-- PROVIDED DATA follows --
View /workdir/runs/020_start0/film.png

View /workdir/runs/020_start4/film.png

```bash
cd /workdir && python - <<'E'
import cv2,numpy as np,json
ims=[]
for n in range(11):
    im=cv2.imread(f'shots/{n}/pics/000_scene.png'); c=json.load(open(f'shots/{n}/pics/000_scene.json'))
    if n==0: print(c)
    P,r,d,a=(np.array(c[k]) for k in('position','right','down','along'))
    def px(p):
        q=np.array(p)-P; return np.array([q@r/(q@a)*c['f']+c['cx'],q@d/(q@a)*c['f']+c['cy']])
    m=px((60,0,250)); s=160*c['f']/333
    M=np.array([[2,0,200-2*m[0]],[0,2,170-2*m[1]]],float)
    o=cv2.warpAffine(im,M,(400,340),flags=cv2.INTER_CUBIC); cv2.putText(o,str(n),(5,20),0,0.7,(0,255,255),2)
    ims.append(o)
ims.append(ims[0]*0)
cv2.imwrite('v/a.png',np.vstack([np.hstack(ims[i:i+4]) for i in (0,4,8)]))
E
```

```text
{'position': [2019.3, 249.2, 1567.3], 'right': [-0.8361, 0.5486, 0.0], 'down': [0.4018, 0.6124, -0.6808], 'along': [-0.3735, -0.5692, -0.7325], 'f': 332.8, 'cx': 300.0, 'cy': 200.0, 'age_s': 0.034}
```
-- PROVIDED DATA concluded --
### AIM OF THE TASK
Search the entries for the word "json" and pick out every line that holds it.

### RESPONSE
import cv2,numpy as np,json
    im=cv2.imread(f'shots/{n}/pics/000_scene.png'); c=json.load(open(f'shots/{n}/pics/000_scene.json'))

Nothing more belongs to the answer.